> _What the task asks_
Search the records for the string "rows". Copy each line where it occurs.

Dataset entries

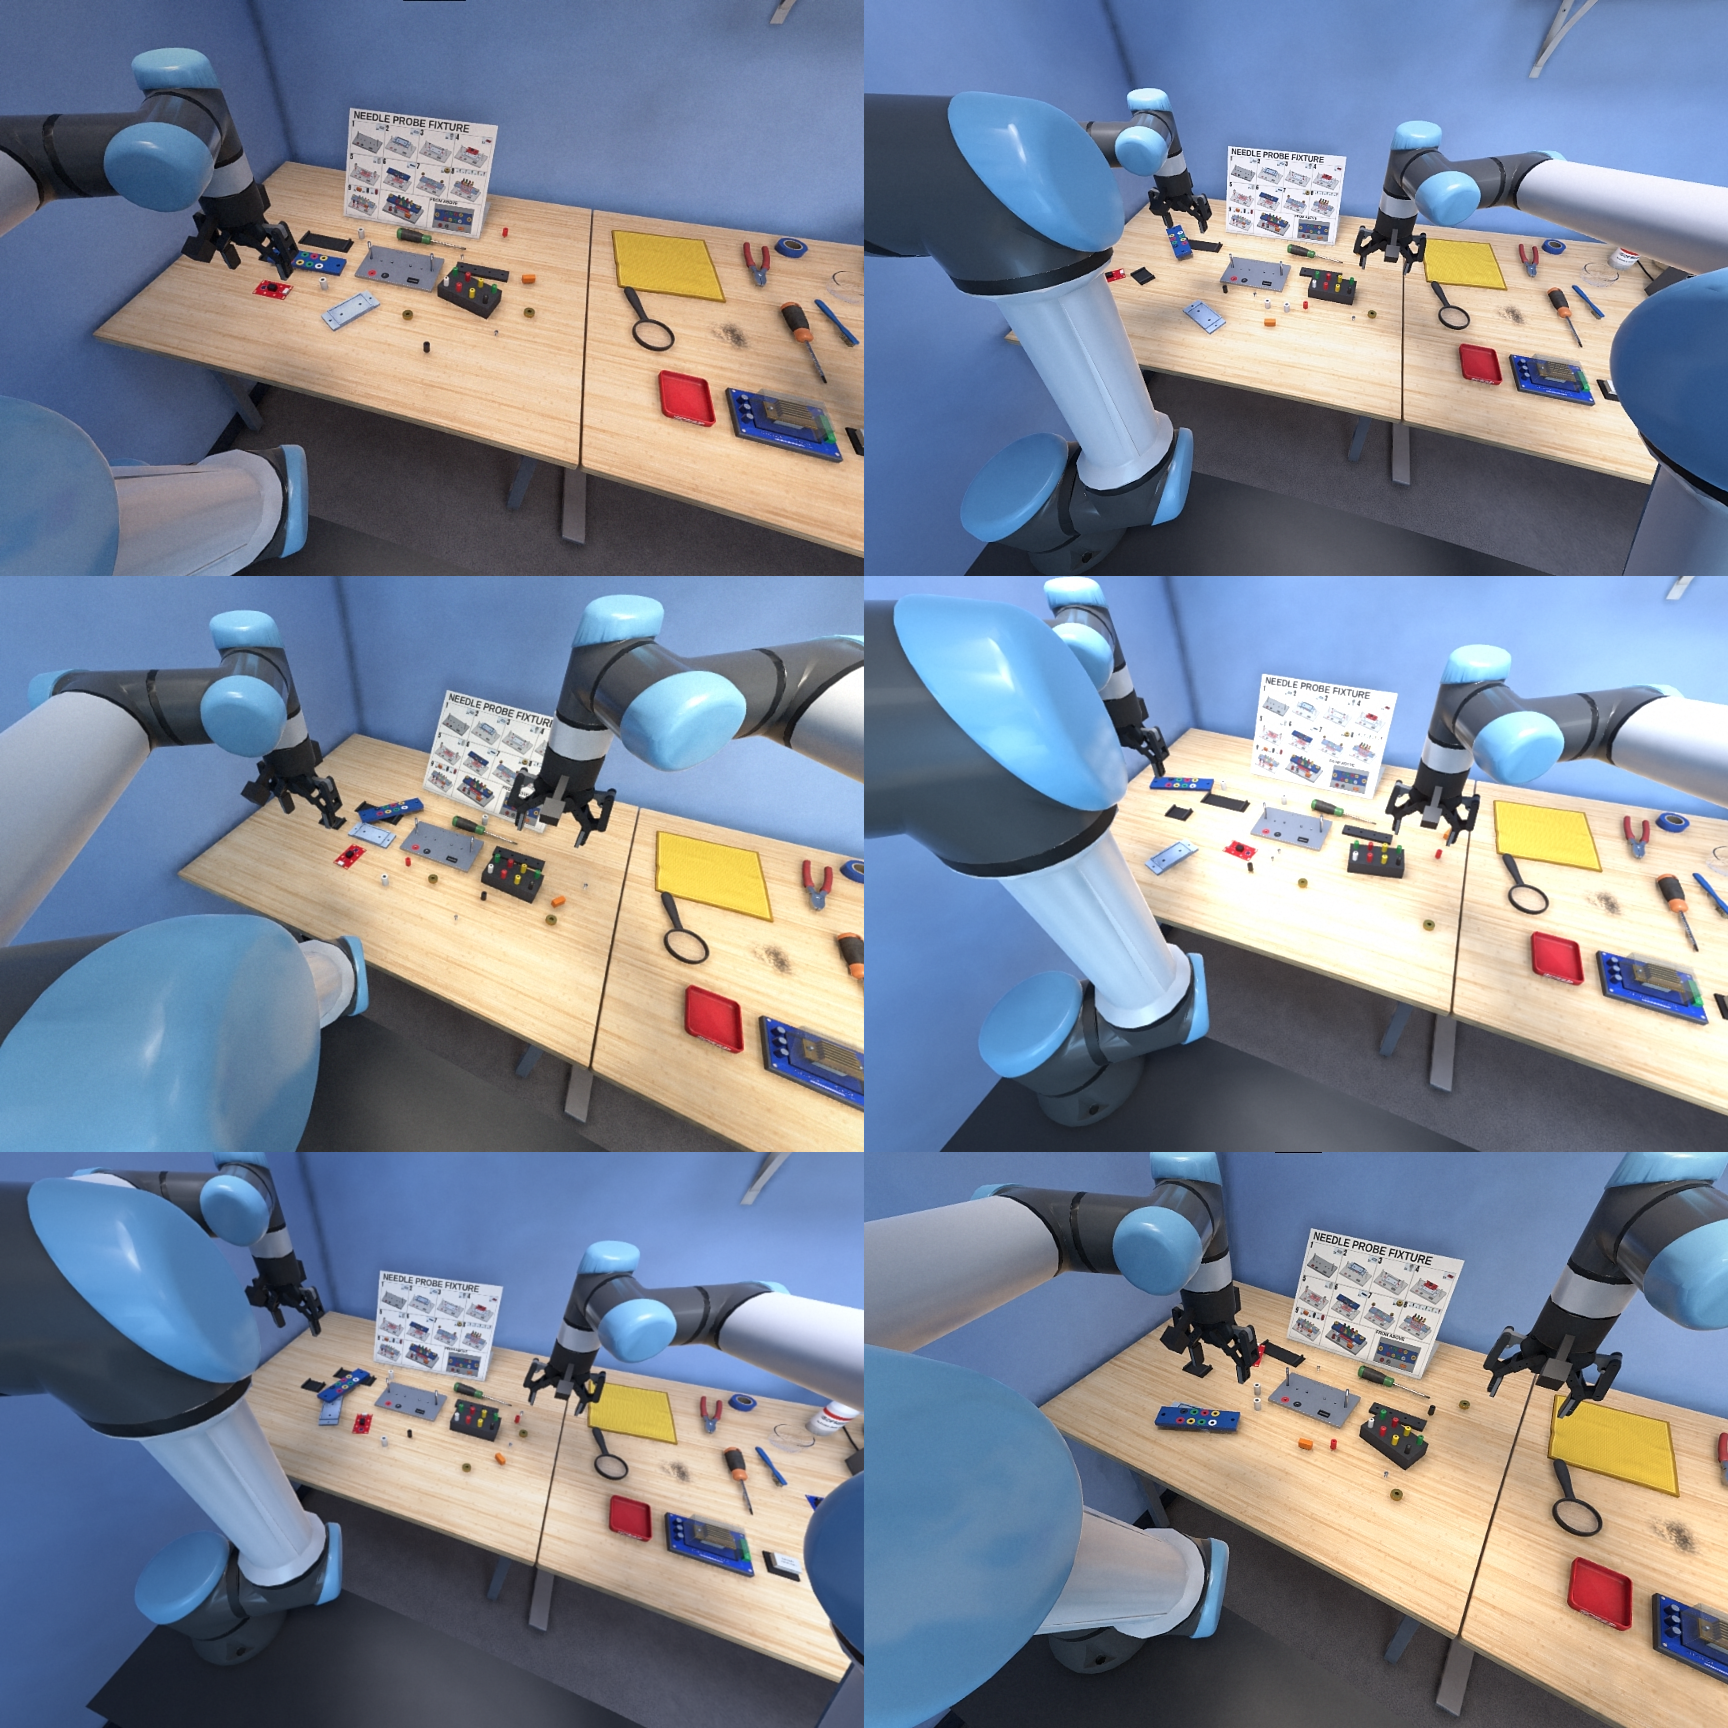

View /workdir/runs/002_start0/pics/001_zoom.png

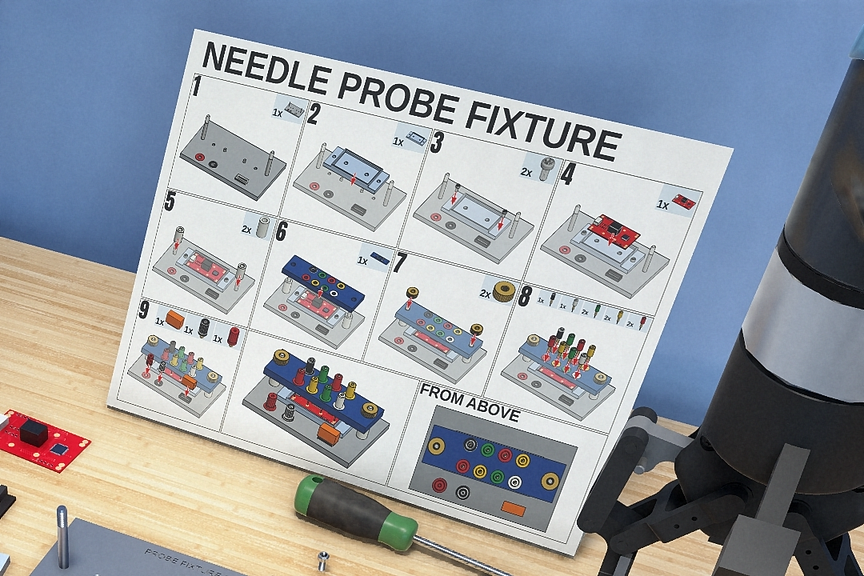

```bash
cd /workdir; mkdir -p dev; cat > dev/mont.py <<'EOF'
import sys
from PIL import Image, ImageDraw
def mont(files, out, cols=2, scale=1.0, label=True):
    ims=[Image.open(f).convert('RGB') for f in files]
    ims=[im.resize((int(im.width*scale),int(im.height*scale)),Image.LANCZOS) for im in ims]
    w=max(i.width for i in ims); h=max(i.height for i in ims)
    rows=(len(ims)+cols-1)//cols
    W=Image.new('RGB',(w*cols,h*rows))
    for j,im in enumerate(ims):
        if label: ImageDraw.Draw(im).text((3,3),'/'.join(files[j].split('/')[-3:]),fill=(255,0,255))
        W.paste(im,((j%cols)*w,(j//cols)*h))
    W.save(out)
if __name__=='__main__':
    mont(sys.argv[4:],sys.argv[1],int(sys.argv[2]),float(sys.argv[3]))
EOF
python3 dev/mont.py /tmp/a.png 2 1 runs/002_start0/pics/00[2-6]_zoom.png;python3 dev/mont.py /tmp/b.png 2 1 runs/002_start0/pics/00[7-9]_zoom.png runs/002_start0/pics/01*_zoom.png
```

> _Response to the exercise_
    rows=(len(ims)+cols-1)//cols
    W=Image.new('RGB',(w*cols,h*rows))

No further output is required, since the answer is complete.